When electricity comes out of the wall and through a lamp, where does the circuit loop complete? Does the circuit go all the way back to the power plant? — J, Florida
The electric circuit that powers your lamp extends only as far as a nearby transformer. That transformer is located somewhere near your house, probably as a cylindrical object on a telephone pole down the street or as a green box on a side lawn a few houses away.
A transformer conveys electric power from one electric circuit to another. It performs this feat using several electromagnetic effects associated with changing electric currents—changes present in the alternating current of our power grid. In this case, the transformer is moving power from a high-voltage neighborhood circuit to a low-voltage household circuit.
For safety, household electric power uses relatively low voltages, typically 120 volt in the US. But to deliver significant amounts of power at such low voltages, you need large currents. It’s analogous to delivering hydraulic power at low pressures; low pressures are nice and safe, but you need large amounts of hydraulic fluid to carry much power. There is a problem, however, with sending low voltage electric power long distances: it’s inefficient because wires waste power as heat in proportion to the square of the electric current they carry. Using our analogy again, sending hydraulic power long distances as a large flow of hydraulic fluid at low pressure is wasteful; the fluid will rub against the pipes and waste power as heat.
To send electric power long distances, you do better to use high voltages and small currents (think high pressure and small flows of hydraulic fluid). That requires being careful with the wires because high voltages are dangerous, but it is exactly how electric power travels cross-country in the power grid: very high voltages on transmission lines that are safely out of reach.

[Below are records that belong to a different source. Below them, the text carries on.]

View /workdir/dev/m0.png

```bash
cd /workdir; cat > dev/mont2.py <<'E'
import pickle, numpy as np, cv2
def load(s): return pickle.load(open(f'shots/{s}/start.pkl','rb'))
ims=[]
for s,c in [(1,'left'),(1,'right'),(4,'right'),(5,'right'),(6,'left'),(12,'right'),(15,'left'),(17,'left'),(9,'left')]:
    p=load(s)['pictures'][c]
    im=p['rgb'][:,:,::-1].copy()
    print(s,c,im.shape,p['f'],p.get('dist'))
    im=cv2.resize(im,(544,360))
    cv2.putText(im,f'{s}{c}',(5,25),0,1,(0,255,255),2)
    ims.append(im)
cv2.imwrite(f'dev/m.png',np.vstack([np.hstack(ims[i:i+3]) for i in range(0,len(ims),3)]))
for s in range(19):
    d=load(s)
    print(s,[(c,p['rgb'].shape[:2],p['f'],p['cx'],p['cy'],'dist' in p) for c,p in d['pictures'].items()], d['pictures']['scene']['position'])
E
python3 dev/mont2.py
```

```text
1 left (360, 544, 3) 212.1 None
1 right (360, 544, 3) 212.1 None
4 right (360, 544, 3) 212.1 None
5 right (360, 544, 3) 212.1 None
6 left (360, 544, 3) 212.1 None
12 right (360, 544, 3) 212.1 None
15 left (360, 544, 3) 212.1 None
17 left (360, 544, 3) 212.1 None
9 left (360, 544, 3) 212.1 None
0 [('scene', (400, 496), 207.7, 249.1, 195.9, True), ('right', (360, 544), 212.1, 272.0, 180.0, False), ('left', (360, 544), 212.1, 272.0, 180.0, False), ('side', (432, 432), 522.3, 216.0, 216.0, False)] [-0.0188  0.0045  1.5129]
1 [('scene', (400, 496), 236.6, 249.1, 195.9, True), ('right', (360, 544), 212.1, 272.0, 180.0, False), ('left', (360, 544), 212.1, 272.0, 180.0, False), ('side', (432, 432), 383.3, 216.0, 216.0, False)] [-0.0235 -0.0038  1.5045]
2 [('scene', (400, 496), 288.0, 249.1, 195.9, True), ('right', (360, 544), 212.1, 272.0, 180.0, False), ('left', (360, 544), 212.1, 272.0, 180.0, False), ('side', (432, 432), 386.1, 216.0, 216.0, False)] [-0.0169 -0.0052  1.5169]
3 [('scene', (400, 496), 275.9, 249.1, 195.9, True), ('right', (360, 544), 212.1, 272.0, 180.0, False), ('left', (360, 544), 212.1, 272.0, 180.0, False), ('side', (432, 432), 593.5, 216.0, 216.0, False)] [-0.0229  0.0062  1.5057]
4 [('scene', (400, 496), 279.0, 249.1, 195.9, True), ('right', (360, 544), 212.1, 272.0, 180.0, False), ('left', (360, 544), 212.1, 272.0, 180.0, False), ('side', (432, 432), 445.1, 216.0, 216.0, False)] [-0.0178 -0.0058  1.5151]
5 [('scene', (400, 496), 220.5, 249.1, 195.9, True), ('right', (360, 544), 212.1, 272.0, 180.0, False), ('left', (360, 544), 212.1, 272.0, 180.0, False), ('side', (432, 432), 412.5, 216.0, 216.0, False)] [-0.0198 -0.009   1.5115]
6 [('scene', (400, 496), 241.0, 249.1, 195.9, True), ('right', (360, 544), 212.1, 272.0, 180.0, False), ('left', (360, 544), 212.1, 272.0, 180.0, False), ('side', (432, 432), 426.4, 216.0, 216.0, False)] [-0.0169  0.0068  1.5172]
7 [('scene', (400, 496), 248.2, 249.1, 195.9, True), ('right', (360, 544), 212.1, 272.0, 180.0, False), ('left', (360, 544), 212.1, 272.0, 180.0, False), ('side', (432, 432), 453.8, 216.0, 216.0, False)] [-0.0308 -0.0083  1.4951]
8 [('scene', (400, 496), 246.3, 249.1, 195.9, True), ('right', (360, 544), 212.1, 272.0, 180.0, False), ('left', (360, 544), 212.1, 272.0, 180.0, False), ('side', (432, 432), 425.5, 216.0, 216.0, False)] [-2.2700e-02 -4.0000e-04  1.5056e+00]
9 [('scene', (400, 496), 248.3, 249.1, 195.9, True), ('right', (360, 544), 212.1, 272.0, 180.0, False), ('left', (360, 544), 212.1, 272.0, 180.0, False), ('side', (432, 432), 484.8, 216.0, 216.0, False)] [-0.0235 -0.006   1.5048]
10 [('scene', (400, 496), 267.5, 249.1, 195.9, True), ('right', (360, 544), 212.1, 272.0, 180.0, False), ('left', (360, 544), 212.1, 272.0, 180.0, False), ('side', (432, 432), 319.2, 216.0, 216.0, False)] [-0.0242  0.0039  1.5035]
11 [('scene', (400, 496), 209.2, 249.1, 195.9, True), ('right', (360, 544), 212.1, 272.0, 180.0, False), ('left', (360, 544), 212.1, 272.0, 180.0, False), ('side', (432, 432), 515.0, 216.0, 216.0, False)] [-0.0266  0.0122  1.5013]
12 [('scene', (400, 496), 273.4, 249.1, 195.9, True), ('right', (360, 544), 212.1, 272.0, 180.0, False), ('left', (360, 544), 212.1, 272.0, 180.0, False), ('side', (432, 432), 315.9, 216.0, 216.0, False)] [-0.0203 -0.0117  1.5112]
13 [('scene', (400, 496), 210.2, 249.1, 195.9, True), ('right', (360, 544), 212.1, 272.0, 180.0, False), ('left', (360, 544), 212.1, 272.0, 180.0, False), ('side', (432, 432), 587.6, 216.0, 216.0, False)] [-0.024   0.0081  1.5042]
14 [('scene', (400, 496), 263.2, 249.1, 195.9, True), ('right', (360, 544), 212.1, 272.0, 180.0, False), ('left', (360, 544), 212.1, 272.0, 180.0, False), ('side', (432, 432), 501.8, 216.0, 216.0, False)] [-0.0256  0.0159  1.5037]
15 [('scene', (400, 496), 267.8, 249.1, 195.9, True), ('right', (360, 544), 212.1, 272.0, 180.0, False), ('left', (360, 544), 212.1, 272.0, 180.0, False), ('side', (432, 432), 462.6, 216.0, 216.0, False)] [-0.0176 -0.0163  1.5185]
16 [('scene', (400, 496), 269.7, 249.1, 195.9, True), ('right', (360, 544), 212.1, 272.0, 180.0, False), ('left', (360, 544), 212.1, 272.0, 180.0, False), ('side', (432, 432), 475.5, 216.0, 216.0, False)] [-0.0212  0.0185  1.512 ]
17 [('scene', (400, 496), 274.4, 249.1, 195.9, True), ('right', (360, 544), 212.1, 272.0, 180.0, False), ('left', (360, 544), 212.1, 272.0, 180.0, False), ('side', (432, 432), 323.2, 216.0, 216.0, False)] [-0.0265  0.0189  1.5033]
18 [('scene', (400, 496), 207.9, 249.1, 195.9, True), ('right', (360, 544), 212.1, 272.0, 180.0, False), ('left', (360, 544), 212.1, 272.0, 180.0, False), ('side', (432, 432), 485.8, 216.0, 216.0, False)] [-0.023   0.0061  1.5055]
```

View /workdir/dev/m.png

Finally, to move power from the long-distance high-voltage transmission wires to the short-distance low-voltage household wires, they use transformers. The long-distance circuit that carries power to your neighborhood closes on one side of the transformer and the short-distance circuit that carries power to your lamp closes on the other side of the transformer. No electric charges pass between those two circuits; they are electrically insulated from one another inside the transformer. The electric charges that are flowing through your lamp go round and round that little local circuit, shuttling from the transformer to your lamp and back again.